Several times in Moscow I visited the ex-fiancée of an English friend. Lyudmila lived on the tenth floor of a high-rise flatblock with her bland-faced mother and her nine-year-old son by a broken affair with a foreign diplomat. She was attractive, for no perceptible reason. A pair of hesitant, grey and rather child-like eyes illumined her pale face, and her mouth was crammed with projecting or crooked teeth which manoeuvred her lips into smiles of oddly sensuous innocence.
She had given birth to her illegitimate son in the early seventies, long before the Soviet government discouraged abortion in order to bolster the population. She had been confronted by the KGB and for a long time, I think, had lived through a private hell. Now, in the evenings, I would find her sitting on a wobbly chair with her legs tucked under her; sometimes she would close her eyes in mid-talk, as if she were weary or in perpetual meditation. The damp-streaked wallpaper of her apartment was lacerated by the child’s graffiti; a barricade of cupboards and faded purple curtains partitioned the sitting-room from somebody’s bed; and a grimy chandelier lit us outlandishly from above.
Lyudmila talked of her past life as if it were somebody else’s. Even of mutual friends she spoke only with a remote and separated affection. ‘I was unhappy for years after the boy’s birth. I wanted to die.’ Her eyes shut, as if testing the idea, opened again. ‘I didn’t find the world worth inhabiting at all. It was just a haze of people hunting for money, position, things. And I thought: what’s the point? They were like children playing games.’ She uttered this indictment in tones of faraway wonder, like somebody gazing at the universe down the diminishing end of a telescope. ‘Sometimes I’m grateful to have been born in Russia,’ she said. ‘If I’d lived in a better society I’d have believed myself free. I would never have discovered the reality inside me. But instead I was born into this hell, and was forced to discover my own peace. Perhaps, in the end, we’re lucky here….’

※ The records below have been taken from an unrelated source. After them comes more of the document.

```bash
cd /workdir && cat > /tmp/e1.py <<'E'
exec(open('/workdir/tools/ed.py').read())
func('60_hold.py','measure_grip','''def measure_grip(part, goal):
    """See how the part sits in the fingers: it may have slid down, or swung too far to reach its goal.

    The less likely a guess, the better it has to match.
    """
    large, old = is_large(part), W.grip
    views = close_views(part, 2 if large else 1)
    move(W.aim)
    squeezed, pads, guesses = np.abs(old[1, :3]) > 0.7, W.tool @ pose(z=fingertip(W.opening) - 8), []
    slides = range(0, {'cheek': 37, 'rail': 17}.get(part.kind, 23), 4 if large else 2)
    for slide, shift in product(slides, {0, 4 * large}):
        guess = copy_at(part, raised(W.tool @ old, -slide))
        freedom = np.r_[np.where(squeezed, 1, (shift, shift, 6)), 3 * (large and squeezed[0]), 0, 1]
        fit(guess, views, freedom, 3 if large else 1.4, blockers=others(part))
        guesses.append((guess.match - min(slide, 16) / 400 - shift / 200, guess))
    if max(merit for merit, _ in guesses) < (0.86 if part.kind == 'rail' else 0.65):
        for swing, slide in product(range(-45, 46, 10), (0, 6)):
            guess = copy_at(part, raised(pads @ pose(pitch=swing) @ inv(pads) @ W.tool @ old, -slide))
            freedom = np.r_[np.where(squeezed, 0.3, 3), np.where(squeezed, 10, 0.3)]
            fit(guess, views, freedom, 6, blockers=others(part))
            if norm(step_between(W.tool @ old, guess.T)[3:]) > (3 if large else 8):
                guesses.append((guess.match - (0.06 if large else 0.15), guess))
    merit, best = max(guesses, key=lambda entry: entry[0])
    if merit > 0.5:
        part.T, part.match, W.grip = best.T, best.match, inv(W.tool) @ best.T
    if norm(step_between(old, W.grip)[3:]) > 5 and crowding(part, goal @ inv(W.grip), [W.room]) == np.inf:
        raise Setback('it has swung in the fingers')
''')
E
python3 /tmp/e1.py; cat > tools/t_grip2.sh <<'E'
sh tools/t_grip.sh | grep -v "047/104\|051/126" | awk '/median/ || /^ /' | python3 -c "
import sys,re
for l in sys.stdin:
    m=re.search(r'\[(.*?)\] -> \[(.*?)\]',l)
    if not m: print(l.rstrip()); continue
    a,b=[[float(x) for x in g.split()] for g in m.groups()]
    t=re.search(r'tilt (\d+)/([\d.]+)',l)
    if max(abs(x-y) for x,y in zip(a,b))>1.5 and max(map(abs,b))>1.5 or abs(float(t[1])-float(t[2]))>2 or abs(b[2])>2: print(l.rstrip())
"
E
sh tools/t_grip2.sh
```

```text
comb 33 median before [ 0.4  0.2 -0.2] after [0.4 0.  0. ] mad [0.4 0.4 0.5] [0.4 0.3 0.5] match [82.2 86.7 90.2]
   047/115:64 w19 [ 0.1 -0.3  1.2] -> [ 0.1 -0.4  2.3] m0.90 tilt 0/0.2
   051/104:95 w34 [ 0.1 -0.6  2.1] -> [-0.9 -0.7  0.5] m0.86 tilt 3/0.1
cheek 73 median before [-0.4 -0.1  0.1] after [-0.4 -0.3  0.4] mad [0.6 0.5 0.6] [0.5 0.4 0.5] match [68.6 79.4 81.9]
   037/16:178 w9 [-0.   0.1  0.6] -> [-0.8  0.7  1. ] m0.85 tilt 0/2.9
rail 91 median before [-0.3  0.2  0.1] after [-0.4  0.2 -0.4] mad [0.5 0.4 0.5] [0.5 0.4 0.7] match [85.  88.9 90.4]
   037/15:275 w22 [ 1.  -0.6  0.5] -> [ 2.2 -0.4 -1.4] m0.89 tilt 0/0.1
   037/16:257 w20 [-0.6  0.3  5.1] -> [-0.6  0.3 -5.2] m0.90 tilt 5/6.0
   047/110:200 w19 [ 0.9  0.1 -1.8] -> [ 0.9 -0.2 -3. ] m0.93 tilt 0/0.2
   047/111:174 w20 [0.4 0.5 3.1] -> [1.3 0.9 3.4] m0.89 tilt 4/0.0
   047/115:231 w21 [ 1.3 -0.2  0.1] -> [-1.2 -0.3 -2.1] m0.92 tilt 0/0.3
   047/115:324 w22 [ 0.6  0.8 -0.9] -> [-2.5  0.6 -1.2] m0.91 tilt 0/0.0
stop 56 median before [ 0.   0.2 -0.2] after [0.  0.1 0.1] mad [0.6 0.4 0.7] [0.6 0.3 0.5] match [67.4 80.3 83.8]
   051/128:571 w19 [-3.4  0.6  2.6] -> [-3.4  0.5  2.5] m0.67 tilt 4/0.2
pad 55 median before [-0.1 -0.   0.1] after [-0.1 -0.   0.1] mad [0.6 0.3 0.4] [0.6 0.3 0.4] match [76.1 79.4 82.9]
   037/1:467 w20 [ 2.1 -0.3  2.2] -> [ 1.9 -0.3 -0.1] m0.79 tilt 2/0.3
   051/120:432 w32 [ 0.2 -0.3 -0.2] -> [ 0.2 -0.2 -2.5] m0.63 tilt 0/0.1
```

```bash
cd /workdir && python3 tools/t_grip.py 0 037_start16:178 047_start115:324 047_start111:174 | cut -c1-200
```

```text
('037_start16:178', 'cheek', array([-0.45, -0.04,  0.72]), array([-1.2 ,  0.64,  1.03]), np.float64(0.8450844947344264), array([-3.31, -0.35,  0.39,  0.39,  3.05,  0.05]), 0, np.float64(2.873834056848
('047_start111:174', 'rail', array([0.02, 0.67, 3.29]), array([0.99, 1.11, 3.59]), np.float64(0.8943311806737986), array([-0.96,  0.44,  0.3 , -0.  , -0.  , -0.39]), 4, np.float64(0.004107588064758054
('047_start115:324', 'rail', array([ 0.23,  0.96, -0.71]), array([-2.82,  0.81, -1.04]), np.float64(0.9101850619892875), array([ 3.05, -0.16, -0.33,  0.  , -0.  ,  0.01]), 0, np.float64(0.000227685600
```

It was easy to guess the nature of her refuge. On the chair where she was sitting her legs had buckled into the lotus position, and through her bedroom’s doorway, jarred open by the boy’s bicycle, I saw the photograph of an Indian guru whose garlanded head and wrinkled paunch presided over the Slavic chaos with bizarre serenity. In front of him she had placed a little vase of flowers.
For her the ‘real’ world had dimmed to an asylum of the lost. It had become unbearable and she had rejected it, had rearranged it in the tranquil Buddhist patterns of wholeness and incorruption. She looked on its striving, she said, with increasing alienation and faint surprise. All that was irrelevant.
‘You see, all the time life—reality—is not in these battles and struggles at all.’ She picked up an apple which her cat was patting across the floor. ‘It’s everywhere else. In the trees around us, in the earth. Truth is in this apple, for instance. The apple is purely itself. And we’re surrounded by such things, but we don’t see them….’
It was all perfectly familiar, the neo-Buddhist litany. What was extraordinary was to find it here in Moscow, in the heartland of pragmatism. The cult of meditation was new in Russia, she said, but it was quietly growing. ‘They say here that there’s only one right way. But right and wrong are meaningless—figments of mind. What is lies above morality. Look at this cat’—she cradled the oblivious creature between her thighs, then held it up to me. ‘Do you see why I like it? This cat is itself. It’s uncontaminated by human beings. And birds too. In spite of revolutions and politics, the birds sing….’
I remembered the birds in the Minsk woods, but said teasingly: ‘I thought bird-songs were territorial war-cries.’ I stared at the cat without envy.